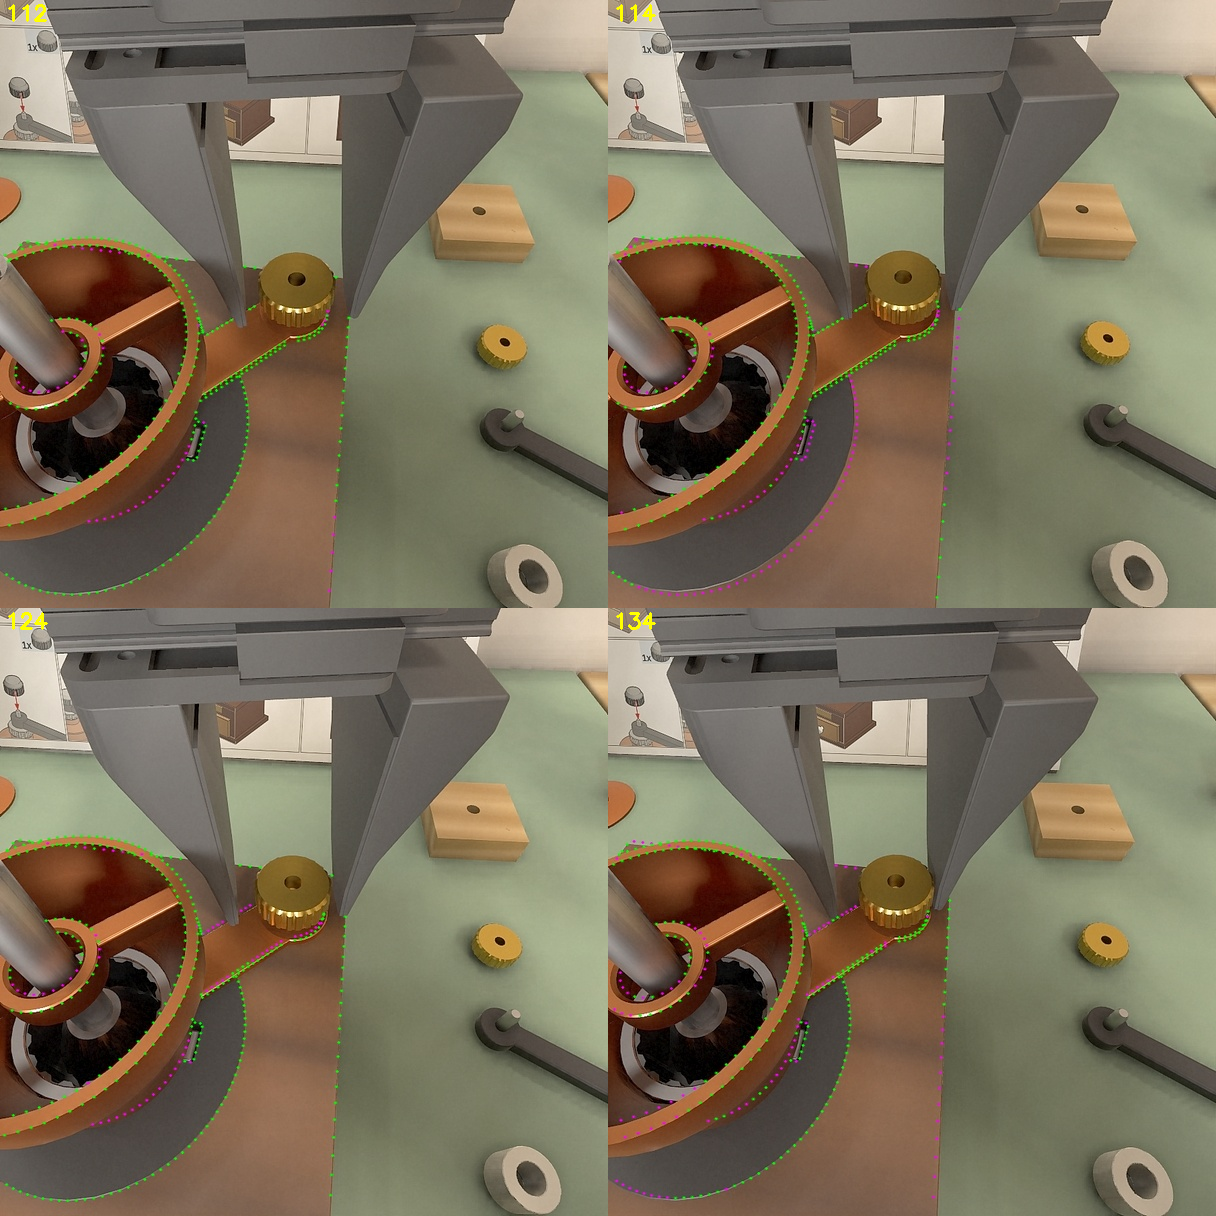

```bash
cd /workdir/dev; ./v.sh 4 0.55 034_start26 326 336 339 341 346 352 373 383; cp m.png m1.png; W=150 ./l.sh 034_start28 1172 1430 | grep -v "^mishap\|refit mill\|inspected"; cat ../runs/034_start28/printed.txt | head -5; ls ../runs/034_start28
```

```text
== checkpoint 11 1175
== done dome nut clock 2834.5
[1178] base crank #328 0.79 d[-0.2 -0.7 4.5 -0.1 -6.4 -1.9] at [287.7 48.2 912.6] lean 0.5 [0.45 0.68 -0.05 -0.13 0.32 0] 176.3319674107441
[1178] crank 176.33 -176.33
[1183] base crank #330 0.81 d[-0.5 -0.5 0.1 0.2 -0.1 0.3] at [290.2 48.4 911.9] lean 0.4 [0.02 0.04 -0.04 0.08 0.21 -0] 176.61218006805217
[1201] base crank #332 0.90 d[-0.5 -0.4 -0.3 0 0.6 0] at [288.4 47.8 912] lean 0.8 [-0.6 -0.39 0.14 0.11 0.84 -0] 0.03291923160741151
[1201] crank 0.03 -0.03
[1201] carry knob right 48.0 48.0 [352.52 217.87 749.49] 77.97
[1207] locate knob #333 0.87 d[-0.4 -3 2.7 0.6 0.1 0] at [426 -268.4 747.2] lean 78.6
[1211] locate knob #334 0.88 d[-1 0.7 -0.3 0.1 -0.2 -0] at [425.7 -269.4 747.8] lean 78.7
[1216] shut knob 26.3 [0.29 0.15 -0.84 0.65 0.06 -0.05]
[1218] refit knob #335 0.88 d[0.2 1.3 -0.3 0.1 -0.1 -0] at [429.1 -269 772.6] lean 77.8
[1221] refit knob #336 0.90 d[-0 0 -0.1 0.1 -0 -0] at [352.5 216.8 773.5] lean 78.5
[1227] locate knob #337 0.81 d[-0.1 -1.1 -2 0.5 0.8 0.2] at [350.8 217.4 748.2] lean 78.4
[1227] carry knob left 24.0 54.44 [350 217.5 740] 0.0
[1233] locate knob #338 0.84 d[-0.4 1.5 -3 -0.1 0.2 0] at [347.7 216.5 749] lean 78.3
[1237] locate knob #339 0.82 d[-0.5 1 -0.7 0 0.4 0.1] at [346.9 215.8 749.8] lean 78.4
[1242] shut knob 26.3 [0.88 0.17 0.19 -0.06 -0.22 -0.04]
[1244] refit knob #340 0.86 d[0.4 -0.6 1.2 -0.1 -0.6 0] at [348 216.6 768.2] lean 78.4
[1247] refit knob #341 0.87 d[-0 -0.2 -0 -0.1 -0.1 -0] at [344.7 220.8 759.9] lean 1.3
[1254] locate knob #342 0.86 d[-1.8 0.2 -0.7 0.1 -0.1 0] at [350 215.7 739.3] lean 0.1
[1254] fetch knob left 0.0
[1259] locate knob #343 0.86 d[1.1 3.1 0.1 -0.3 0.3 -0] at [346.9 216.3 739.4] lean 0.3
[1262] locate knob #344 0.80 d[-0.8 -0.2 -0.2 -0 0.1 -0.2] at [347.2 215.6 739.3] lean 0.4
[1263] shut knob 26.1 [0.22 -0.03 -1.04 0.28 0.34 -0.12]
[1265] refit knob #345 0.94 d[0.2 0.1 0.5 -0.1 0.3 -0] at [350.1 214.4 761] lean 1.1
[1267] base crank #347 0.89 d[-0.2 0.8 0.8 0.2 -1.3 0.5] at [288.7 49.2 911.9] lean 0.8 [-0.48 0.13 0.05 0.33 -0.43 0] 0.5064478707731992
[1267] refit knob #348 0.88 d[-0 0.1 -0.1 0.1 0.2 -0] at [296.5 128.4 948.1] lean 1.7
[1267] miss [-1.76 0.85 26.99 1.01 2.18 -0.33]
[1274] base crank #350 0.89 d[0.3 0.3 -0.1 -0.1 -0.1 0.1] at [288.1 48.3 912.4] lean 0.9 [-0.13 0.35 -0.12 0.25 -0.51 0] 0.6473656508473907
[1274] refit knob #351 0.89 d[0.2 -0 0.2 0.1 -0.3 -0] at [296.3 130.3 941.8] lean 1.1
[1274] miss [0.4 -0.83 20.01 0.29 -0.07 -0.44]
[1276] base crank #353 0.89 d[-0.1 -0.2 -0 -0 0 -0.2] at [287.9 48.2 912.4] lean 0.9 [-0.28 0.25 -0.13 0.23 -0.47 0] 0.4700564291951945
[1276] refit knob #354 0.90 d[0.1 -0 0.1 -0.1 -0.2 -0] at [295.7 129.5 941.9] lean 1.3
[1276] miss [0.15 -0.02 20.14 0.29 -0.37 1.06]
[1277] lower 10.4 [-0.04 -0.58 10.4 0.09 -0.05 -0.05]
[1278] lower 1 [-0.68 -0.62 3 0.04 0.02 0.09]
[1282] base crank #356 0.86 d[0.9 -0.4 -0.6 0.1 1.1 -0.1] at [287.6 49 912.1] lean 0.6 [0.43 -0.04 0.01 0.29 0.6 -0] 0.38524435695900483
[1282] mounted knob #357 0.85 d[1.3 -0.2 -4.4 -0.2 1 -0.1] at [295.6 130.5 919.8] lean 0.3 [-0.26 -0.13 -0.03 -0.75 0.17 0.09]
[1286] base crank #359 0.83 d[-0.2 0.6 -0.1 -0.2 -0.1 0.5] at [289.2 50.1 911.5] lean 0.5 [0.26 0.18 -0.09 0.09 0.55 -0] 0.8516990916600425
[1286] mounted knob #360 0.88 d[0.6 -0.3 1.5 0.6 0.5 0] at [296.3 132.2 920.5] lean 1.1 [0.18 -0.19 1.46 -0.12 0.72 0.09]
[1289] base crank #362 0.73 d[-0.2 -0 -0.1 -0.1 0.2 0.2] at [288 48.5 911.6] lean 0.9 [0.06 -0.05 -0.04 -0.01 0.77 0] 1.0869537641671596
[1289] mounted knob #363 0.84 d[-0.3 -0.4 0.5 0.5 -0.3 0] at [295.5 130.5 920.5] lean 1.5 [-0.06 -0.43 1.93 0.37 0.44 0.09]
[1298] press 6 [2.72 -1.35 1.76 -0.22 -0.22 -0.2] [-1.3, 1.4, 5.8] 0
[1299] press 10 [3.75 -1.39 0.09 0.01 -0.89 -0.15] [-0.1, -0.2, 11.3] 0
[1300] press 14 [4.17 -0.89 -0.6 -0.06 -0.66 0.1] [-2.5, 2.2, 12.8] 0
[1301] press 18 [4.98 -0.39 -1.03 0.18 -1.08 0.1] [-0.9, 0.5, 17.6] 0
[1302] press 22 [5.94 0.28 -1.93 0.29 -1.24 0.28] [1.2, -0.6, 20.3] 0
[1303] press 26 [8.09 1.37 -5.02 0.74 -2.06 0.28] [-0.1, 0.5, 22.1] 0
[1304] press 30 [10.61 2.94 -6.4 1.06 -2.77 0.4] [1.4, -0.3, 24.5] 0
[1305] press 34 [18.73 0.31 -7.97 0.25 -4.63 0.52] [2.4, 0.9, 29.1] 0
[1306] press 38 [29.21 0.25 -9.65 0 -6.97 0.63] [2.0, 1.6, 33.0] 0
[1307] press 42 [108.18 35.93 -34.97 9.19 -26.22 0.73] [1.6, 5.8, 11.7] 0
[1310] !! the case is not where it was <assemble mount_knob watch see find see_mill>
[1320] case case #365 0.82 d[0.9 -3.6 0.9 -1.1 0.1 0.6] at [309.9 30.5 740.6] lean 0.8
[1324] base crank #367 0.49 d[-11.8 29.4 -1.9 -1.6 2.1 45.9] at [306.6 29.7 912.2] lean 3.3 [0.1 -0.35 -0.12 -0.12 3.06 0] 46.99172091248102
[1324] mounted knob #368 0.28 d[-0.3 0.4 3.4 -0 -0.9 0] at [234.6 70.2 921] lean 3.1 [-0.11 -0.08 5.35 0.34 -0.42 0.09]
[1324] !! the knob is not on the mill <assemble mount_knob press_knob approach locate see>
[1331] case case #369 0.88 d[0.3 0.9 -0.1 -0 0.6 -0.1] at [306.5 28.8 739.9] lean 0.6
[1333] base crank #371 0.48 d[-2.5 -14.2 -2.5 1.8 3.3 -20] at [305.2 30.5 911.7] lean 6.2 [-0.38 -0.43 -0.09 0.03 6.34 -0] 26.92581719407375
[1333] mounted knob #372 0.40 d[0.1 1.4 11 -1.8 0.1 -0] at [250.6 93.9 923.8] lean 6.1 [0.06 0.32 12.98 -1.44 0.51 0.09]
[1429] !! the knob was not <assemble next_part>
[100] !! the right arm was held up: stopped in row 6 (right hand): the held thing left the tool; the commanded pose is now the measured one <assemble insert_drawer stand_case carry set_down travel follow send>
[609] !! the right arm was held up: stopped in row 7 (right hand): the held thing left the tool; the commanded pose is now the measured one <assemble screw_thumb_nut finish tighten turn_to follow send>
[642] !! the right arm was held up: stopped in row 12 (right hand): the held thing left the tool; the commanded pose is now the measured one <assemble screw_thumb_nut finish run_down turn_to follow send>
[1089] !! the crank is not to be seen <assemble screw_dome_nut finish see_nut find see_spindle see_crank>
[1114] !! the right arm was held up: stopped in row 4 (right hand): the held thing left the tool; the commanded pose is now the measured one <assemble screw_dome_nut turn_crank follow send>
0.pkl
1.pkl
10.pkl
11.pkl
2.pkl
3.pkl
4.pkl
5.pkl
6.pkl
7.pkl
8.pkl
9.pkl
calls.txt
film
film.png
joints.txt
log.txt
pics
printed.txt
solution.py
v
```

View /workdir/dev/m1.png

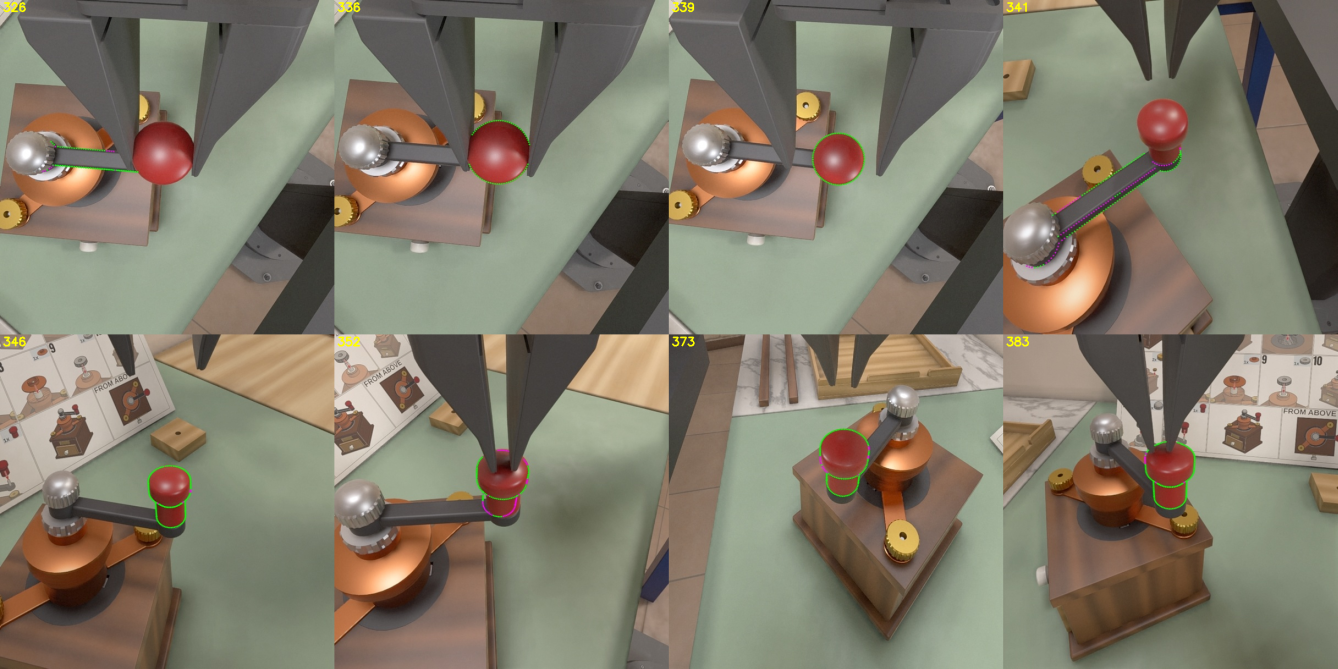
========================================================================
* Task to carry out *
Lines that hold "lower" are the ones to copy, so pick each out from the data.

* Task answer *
[1277] lower 10.4 [-0.04 -0.58 10.4 0.09 -0.05 -0.05]
[1278] lower 1 [-0.68 -0.62 3 0.04 0.02 0.09]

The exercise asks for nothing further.